With their success outgrowing the bedrooms they used to create in, late night drive home’s debut album is the first time they’ve worked in proper studios. And with this growth, we see them move from the indie-rock bucket to a more expansive, electronic realm.

The album news arrives alongside the first single “terabyte.” A glitchy yet crystalline rumination on an addiction to adult content, the band finds themselves in an unending cycle of seeking online validation and destroying their self-worth. If love is the drug, the band’s drug tolerance keeps climbing. Try as they might to justify the dependence, they know they need to quit in order to establish real-life relationships.

Their drive to find more meaning in life propelled late night drive home to become the internet’s best kept secret. Following their breakout hit “Stress Relief,” the band spent the bulk of 2024 out on the road, playing infamous festivals like Coachella, Shaky Knees, Austin City Limits and Kilby Block Party. More sure of themselves, and settled into their sound, late night drive home is primed for the summer release of their debut album. 

ABOUT LATE NIGHT DRIVE HOME:

late night drive home have never known a world without internet — without access to the endless stream of joy, sorrow, and titillation that we all tune in and tune out to on the daily. In many ways, the guys can’t extricate themselves from that reality, but they’re trying to grapple with it. The culmination of that, then, is the buoyant yet ominous as I watch my life online, the band’s debut album on Epitaph, out June 27th.
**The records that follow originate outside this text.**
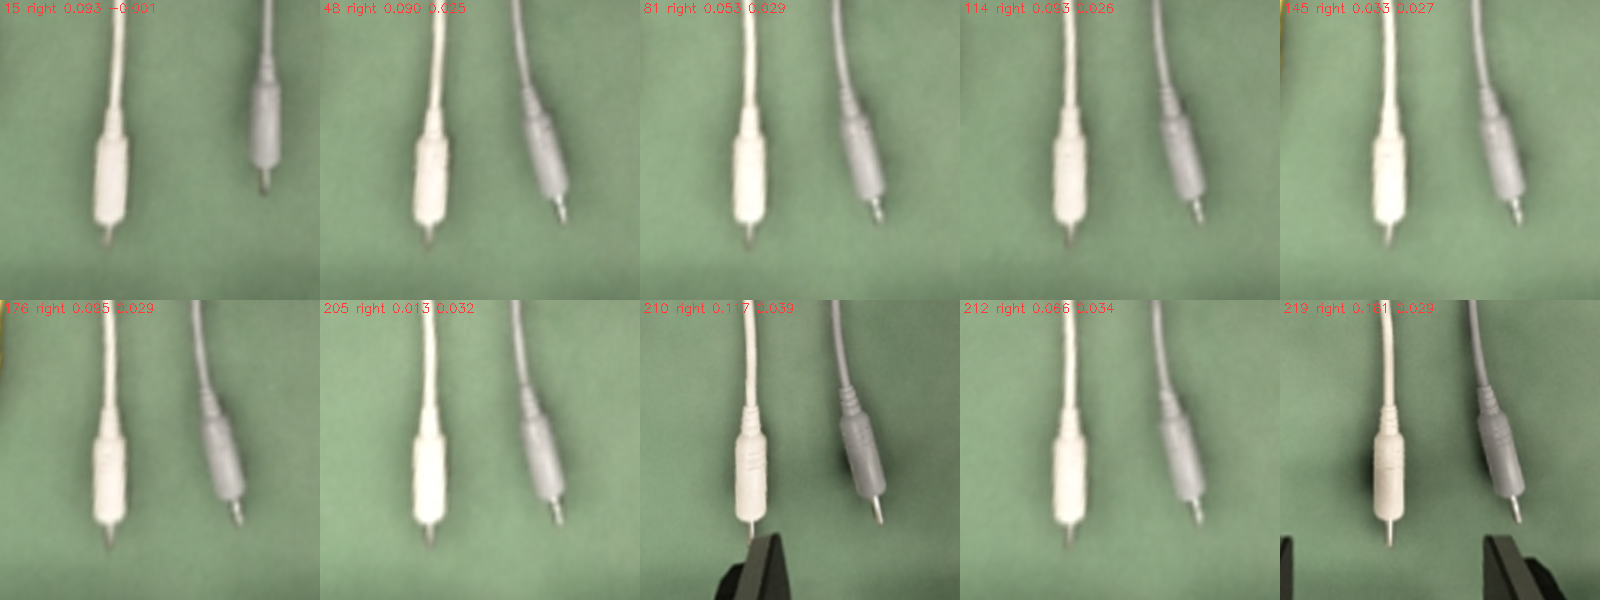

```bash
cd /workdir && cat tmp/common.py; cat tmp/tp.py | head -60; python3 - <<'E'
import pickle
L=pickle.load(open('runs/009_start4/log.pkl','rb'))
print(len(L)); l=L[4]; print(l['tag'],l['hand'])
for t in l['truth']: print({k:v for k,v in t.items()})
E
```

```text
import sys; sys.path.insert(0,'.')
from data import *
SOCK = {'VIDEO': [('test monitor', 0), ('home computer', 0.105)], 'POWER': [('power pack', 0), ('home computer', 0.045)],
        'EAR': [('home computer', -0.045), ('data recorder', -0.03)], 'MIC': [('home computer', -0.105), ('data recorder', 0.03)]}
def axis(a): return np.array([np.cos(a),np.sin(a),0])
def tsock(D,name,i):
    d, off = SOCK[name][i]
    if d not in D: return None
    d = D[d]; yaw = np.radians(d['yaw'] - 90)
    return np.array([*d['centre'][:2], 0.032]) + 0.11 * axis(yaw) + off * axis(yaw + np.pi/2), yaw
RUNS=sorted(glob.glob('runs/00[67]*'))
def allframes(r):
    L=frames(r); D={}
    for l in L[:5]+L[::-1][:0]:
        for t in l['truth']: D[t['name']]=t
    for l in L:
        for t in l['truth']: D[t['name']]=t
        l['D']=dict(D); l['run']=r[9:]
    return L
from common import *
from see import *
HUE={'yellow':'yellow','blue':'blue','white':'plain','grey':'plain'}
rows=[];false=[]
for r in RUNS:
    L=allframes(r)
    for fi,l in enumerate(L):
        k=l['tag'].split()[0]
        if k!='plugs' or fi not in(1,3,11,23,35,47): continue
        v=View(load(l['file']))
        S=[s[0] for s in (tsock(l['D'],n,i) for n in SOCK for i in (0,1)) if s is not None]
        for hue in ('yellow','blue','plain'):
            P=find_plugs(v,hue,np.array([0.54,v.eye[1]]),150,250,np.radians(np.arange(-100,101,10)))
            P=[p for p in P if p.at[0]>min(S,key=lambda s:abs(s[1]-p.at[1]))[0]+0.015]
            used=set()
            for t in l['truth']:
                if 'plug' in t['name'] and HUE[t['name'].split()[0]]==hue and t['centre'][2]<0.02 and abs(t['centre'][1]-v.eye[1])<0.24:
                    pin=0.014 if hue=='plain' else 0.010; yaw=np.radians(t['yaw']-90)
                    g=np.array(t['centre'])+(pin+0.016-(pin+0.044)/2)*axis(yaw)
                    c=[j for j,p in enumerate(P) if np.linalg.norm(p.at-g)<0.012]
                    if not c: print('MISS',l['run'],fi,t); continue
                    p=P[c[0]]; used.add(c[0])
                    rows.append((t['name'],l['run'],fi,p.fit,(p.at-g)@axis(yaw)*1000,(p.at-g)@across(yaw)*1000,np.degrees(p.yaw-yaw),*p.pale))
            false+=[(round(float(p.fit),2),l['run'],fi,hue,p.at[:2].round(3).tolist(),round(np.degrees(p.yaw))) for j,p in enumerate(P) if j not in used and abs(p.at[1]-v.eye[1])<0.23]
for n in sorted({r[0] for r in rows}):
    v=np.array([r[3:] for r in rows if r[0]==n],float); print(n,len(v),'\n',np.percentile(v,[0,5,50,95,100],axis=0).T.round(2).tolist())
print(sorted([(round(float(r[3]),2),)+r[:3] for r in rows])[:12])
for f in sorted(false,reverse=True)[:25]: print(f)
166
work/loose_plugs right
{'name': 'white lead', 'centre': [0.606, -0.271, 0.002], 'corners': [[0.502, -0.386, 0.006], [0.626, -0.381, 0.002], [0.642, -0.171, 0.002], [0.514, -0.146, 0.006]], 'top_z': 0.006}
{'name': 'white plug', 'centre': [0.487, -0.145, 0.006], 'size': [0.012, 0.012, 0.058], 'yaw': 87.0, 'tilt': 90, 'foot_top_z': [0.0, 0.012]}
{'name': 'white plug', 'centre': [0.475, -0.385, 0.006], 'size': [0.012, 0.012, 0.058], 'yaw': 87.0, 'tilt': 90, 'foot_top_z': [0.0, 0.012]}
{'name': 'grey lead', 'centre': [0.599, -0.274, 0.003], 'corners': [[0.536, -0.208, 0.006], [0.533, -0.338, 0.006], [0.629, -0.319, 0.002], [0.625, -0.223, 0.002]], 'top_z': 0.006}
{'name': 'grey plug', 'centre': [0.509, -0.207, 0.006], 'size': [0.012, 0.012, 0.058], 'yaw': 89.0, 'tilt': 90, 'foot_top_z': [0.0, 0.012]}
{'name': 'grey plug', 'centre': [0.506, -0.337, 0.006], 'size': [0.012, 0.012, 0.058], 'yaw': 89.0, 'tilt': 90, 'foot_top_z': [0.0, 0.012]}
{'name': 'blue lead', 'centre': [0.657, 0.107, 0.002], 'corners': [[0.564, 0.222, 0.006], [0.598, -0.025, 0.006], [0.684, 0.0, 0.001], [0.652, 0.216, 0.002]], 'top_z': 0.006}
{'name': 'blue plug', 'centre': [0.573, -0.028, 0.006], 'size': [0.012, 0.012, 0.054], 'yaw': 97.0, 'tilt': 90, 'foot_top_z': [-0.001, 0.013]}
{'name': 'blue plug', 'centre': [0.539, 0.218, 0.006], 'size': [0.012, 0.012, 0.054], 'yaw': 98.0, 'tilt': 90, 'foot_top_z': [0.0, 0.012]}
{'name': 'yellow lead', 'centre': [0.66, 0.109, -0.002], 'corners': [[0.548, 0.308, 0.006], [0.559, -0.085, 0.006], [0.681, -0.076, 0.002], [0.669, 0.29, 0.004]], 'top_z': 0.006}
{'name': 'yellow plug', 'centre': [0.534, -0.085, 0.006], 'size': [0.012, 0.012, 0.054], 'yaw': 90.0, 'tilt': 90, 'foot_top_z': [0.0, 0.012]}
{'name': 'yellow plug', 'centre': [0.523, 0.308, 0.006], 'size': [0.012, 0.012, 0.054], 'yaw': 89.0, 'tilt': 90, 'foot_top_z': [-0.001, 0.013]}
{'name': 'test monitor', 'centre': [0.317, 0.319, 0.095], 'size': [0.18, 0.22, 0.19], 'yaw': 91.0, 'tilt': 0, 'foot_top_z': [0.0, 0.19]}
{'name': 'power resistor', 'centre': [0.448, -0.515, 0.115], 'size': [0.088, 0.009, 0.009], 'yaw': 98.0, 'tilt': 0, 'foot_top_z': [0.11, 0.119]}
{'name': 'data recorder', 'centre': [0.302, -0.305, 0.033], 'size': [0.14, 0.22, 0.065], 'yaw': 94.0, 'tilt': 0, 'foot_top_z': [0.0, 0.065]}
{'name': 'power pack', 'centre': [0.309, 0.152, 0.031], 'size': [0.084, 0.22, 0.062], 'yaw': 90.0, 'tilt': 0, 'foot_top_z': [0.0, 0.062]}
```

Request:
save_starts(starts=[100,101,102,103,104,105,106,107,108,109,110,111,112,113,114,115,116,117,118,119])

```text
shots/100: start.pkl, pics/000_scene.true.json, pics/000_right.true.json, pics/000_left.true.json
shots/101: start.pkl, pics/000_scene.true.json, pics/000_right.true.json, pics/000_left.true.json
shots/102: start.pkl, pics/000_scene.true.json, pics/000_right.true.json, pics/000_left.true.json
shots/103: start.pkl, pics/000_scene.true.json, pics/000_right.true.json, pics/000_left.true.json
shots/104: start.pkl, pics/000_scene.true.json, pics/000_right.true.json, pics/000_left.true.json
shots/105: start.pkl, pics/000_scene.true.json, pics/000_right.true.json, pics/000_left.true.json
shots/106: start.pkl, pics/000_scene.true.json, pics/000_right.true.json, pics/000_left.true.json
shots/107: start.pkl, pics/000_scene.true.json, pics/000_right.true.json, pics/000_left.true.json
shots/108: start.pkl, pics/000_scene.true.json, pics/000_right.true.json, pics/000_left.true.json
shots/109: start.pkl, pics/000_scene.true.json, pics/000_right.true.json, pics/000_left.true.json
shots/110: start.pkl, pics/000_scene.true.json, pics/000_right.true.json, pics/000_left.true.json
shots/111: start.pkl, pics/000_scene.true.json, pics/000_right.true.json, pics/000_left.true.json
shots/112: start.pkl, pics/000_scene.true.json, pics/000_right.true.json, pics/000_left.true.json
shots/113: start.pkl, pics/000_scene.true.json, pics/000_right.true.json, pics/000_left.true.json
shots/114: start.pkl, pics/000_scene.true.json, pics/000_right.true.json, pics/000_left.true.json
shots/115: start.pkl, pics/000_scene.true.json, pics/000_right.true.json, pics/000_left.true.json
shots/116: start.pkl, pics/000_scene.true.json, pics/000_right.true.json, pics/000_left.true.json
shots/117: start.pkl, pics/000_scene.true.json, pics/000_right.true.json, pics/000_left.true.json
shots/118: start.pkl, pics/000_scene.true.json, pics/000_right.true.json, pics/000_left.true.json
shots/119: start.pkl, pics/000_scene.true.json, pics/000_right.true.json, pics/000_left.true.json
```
“The record is a critique and a meta representation of the current online landscape: a whole new world or giant united country that connects us between cities, forcing us to be online. Instant gratification is at our fingertips — likes, follows, and entertainment a click away,” says guitarist Juan “Ockz” Vargas. “It shows the listener how we grew up in the early days of peak internet — how we saw it all unfold. We want to give our perspective on the internet while creating art alongside it.”

late night drive home was born in El Paso, Texas, and Chaparral, New Mexico, hardworking communities where the collars were mostly blue — a quality that the band would bring to their music as self-taught craftsmen. Comprising guitarist Juan “Ockz” Vargas, singer Andre Portillo, drummer Brian Dolan, and bassist Freddy Baca, the entirely self-taught quartet released their first EP as a full band, 2021’s Am I sinking or Am I swimming?, and blew up with the single “Stress Relief,” a blast of early-Aughts indie that racked in tens of millions of streams. Their first pull compilation of songs, How Are We Feeling? dropped in 2022, and after signing with Epitaph in 2023 — and releasing 2024’s grunge-inspired EP i'll remember you for the same feeling you gave me as i slept — they found themselves playing stages their indie idols previously shredded: Coachella, Shaky Knees, Austin City Limits, and Kilby Block Party. 

Since the end of the pandemic, though, the band has been dreaming up as I watch my life online. “Sonically the record is expertly produced — it was the first work we put out that was recorded in professional studios and not our bedrooms,” Vargas says about working with producer Sonny Diperri. “Topically, the album is about the internet. As a Gen-Z band, we want to give an accurate representation of how it feels to be always online. Our generation is forced to care so much about its online identity, it’s like ‘your profile is as important as your outfit.’”

The resulting suite of tracks is a series of online vignettes that hammers home the band’s message: the photos on your phone shouldn’t be your identity; your posts aren’t your inner monologue.